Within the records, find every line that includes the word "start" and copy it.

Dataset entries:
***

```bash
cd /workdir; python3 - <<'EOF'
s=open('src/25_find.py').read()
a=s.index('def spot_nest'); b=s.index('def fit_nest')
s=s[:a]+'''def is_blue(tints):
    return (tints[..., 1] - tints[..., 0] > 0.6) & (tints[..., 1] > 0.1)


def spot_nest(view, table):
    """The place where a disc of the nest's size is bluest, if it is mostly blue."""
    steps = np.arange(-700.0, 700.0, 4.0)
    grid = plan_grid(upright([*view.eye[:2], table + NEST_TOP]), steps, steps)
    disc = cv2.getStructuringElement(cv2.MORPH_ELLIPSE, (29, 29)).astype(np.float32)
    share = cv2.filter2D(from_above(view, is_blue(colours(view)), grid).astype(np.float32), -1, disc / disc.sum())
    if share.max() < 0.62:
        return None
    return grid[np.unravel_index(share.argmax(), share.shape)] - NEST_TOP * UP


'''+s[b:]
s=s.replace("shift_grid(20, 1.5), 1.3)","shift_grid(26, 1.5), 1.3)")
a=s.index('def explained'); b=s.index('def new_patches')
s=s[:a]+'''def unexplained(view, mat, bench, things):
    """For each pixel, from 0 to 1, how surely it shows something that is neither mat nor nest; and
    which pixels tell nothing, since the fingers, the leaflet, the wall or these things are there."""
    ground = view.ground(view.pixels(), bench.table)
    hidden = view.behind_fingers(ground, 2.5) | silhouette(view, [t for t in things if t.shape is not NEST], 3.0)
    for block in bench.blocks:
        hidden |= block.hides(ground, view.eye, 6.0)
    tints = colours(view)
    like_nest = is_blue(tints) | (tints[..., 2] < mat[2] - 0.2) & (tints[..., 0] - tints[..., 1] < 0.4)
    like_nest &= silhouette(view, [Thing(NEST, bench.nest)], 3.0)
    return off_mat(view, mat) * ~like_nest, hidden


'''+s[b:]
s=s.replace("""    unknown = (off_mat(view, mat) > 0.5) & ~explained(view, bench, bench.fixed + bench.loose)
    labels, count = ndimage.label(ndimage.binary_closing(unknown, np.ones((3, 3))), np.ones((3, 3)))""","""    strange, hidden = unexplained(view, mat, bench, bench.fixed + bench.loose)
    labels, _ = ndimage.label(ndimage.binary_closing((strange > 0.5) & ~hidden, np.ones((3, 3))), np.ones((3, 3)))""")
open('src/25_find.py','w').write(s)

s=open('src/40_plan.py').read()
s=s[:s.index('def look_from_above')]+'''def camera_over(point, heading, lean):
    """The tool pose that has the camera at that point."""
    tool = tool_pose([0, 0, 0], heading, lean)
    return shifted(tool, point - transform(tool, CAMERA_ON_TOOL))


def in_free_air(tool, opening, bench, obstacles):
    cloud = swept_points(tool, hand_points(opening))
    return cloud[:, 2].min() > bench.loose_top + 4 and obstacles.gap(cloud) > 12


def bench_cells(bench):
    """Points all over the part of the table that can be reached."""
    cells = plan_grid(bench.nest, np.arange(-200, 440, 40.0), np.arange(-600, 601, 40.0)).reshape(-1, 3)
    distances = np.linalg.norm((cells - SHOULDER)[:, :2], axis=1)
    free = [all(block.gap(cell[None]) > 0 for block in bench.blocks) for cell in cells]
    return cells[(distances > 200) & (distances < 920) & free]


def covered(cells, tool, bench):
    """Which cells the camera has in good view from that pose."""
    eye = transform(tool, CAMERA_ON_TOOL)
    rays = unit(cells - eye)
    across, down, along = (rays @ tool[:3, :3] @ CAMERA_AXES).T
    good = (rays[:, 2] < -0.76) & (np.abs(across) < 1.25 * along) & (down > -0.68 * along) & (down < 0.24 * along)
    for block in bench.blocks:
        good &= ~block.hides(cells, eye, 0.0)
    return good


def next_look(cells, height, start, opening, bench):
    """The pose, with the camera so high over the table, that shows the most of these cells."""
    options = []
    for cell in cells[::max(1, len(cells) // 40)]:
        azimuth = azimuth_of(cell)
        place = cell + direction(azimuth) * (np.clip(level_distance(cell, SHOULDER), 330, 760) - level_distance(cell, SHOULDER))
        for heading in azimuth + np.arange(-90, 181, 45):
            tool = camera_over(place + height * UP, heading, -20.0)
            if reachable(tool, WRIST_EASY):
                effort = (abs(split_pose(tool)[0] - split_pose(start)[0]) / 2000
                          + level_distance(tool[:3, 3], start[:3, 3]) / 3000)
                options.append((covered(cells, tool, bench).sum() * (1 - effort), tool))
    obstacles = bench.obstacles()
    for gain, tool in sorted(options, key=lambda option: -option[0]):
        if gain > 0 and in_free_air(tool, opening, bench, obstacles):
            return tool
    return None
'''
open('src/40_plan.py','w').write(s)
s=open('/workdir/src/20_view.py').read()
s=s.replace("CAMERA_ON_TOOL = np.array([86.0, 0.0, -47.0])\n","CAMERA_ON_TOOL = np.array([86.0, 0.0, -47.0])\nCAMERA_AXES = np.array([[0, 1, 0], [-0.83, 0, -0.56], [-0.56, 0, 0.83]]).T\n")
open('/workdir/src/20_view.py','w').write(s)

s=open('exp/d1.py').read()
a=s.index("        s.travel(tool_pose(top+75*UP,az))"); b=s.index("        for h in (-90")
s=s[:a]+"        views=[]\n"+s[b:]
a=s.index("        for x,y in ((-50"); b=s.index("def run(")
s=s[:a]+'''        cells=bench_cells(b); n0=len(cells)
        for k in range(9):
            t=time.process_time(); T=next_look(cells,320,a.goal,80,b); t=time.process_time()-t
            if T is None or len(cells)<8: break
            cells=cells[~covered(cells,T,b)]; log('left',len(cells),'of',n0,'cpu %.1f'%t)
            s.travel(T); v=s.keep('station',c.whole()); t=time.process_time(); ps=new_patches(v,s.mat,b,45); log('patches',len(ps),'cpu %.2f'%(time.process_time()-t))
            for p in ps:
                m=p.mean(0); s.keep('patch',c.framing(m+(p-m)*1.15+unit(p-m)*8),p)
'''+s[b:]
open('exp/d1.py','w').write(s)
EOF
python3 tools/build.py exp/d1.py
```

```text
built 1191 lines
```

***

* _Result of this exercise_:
def next_look(cells, height, start, opening, bench):
                effort = (abs(split_pose(tool)[0] - split_pose(start)[0]) / 2000
                          + level_distance(tool[:3, 3], start[:3, 3]) / 3000)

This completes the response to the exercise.